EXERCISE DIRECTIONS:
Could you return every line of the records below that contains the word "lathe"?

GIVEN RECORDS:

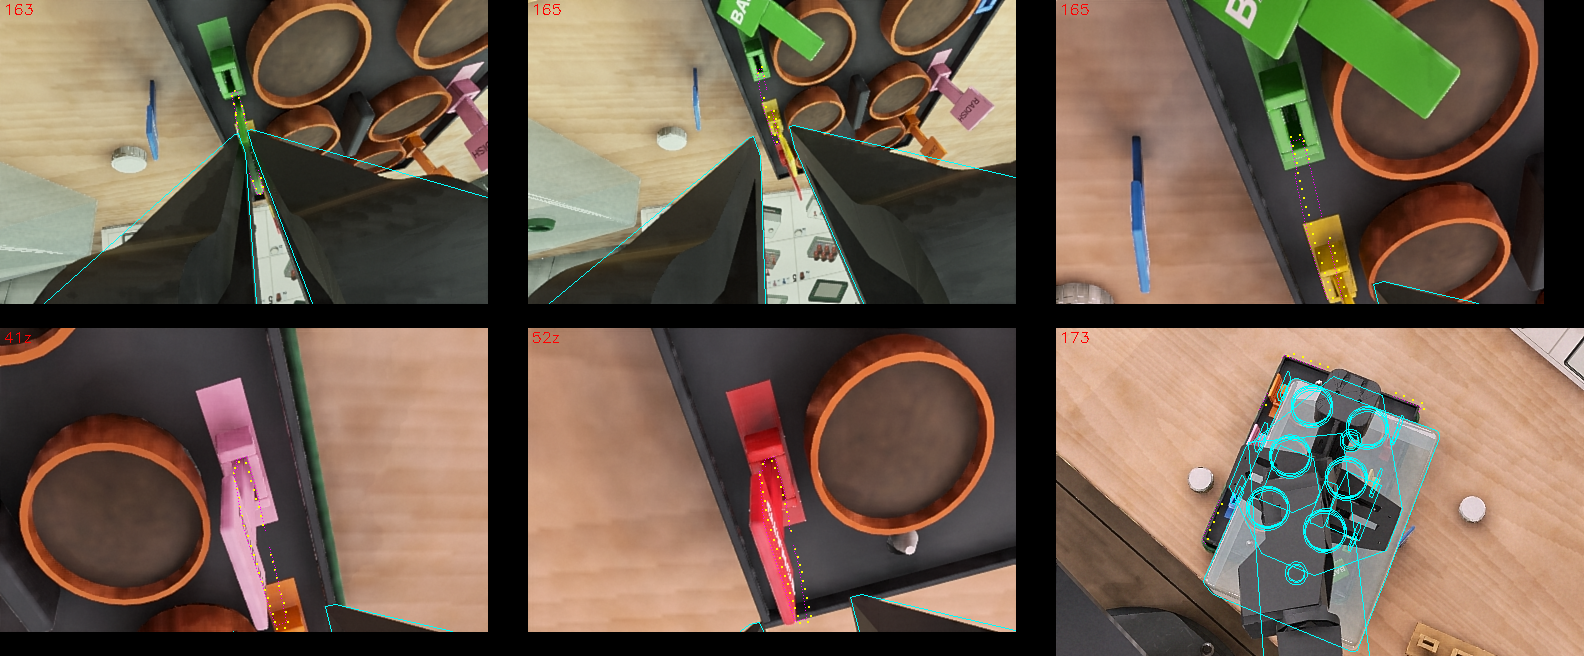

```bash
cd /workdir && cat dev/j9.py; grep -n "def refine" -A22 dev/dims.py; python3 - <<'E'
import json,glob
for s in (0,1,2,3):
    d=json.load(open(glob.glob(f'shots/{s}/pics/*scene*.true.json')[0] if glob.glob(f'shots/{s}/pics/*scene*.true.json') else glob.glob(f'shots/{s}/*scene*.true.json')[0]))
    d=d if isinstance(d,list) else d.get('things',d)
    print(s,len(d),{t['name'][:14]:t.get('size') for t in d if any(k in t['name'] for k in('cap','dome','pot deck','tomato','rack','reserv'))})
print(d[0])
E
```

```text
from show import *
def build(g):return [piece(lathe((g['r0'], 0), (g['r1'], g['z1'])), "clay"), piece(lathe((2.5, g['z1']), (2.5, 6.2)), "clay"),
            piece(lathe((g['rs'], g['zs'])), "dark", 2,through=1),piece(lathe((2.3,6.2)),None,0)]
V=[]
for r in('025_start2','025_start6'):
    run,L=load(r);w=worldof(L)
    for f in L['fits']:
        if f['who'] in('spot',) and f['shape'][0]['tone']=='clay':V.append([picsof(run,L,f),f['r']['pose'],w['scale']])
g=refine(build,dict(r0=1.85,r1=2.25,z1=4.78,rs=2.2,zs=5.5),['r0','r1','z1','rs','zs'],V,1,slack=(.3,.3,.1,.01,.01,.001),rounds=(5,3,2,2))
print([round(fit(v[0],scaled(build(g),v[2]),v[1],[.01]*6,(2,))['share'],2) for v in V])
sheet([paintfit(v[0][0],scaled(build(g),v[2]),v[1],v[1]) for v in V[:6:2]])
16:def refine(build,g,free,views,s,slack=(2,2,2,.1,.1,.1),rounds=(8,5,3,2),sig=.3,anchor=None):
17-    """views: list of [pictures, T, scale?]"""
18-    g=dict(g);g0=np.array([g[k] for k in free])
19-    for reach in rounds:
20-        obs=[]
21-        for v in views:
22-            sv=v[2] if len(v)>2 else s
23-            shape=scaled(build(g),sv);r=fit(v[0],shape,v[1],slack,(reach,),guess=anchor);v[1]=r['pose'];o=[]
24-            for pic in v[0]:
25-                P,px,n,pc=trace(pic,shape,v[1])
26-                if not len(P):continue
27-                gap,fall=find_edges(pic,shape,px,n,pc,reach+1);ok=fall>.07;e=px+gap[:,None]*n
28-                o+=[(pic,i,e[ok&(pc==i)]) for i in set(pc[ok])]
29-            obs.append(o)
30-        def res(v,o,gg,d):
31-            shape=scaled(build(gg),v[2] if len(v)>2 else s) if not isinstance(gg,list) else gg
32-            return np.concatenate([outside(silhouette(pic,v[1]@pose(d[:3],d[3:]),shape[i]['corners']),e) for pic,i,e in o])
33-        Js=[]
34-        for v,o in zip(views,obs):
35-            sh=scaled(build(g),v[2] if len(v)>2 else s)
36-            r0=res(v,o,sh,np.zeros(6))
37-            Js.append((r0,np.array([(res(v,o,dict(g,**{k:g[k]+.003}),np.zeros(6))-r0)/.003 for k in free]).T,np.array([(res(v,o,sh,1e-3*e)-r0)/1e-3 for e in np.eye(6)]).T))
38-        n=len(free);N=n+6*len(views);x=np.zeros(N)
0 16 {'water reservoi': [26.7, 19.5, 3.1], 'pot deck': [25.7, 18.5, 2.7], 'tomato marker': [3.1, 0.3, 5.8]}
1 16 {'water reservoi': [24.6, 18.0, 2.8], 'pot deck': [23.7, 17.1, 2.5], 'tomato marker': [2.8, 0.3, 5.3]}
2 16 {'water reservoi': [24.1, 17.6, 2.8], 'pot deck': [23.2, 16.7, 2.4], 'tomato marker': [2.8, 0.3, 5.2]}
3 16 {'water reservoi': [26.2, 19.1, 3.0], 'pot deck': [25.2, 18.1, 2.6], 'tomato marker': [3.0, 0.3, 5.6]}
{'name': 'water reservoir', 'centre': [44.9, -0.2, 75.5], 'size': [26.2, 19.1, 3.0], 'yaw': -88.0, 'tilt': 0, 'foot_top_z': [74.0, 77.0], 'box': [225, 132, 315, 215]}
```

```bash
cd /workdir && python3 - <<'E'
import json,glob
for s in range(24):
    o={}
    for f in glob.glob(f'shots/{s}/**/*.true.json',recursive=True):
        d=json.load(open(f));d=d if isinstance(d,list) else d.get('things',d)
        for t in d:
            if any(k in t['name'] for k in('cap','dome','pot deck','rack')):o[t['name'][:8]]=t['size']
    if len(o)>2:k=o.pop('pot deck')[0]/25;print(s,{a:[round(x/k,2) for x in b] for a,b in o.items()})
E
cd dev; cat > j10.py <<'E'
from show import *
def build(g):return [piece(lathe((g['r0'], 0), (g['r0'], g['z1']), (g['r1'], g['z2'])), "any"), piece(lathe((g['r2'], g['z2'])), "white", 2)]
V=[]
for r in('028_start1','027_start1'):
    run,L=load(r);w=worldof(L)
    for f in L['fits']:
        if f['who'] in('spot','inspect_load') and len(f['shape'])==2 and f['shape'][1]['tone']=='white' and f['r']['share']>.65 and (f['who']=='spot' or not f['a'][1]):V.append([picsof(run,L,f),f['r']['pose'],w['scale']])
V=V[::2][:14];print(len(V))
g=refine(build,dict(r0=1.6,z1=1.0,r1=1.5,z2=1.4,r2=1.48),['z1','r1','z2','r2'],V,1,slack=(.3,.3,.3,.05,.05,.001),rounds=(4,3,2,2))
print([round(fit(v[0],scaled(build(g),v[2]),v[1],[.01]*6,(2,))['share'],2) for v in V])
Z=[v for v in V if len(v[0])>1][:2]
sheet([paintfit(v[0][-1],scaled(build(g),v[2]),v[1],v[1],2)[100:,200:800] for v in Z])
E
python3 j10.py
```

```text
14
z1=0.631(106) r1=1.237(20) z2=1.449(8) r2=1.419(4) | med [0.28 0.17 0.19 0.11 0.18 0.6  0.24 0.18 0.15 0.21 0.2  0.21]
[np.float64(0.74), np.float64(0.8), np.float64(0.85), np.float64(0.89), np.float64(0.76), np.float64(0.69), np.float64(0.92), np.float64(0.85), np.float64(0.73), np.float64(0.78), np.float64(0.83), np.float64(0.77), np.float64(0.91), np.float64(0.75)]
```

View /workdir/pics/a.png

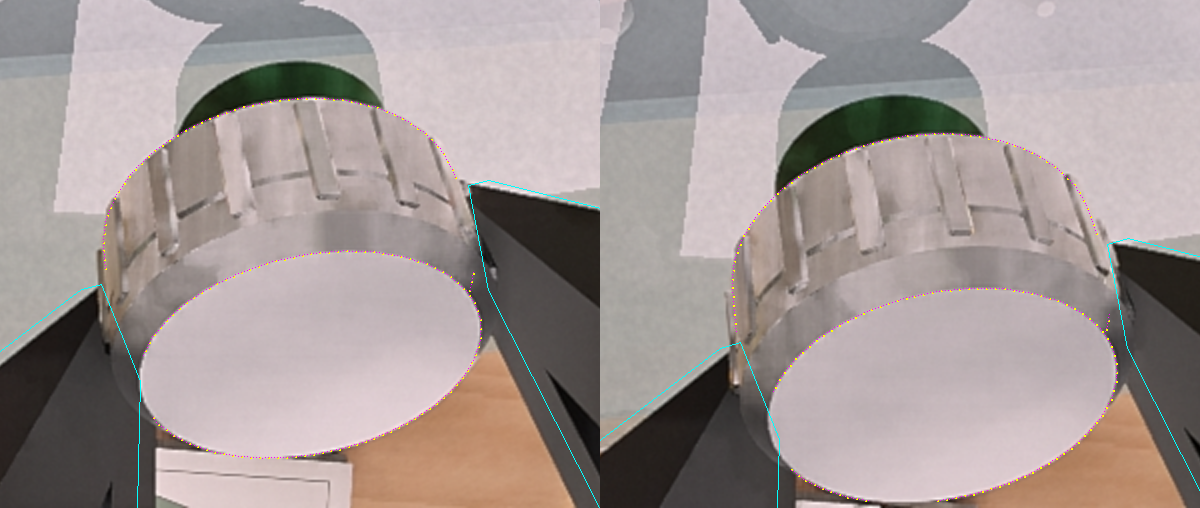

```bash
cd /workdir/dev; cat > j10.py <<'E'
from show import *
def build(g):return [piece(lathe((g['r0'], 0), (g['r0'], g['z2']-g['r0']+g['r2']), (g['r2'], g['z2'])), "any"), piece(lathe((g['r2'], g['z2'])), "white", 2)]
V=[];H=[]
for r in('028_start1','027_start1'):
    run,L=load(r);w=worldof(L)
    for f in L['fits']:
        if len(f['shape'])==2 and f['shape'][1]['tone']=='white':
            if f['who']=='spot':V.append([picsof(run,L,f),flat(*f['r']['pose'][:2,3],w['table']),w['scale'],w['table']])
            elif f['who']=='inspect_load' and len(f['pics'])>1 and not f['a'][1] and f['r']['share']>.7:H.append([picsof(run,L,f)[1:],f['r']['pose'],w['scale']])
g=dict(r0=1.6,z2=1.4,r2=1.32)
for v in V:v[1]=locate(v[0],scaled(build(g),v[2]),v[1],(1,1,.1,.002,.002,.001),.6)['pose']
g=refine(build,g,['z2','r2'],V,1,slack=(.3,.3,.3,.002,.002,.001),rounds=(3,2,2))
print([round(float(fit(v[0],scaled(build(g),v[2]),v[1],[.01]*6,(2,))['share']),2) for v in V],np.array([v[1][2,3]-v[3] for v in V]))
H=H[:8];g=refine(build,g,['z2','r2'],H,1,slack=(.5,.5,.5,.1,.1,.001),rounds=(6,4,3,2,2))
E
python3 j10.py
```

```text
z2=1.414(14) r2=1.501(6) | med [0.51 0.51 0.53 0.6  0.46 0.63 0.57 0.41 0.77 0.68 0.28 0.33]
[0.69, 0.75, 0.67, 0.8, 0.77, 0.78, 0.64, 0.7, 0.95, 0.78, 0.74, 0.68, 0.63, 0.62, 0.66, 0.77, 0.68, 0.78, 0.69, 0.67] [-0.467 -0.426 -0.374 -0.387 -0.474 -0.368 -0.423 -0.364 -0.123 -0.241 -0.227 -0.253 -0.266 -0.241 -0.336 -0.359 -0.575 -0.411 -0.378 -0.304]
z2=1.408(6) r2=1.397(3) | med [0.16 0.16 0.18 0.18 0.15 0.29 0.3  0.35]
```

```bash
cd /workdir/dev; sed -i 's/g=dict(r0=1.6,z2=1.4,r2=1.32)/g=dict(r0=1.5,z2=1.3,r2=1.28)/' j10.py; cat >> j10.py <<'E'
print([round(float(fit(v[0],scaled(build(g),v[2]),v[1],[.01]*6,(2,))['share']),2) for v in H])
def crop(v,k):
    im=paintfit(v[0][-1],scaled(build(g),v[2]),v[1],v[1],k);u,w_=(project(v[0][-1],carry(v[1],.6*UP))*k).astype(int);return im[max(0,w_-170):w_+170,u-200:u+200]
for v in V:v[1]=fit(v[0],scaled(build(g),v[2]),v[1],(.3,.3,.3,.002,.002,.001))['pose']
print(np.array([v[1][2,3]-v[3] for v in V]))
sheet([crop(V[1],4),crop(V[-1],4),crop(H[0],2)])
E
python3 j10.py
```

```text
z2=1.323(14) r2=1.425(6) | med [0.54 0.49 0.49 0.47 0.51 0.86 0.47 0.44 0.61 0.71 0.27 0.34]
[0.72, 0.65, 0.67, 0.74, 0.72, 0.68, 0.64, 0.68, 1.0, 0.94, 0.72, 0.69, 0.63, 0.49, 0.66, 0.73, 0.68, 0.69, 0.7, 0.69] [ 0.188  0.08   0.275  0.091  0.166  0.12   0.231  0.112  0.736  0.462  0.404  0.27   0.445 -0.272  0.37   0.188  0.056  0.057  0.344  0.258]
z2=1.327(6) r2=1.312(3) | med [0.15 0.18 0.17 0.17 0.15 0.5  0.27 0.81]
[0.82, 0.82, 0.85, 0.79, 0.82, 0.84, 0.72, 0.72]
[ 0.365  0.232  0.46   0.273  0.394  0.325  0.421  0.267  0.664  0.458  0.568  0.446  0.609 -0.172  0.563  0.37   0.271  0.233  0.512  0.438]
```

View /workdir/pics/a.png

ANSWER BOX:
def build(g):return [piece(lathe((g['r0'], 0), (g['r1'], g['z1'])), "clay"), piece(lathe((2.5, g['z1']), (2.5, 6.2)), "clay"),
            piece(lathe((g['rs'], g['zs'])), "dark", 2,through=1),piece(lathe((2.3,6.2)),None,0)]
def build(g):return [piece(lathe((g['r0'], 0), (g['r0'], g['z1']), (g['r1'], g['z2'])), "any"), piece(lathe((g['r2'], g['z2'])), "white", 2)]
def build(g):return [piece(lathe((g['r0'], 0), (g['r0'], g['z2']-g['r0']+g['r2']), (g['r2'], g['z2'])), "any"), piece(lathe((g['r2'], g['z2'])), "white", 2)]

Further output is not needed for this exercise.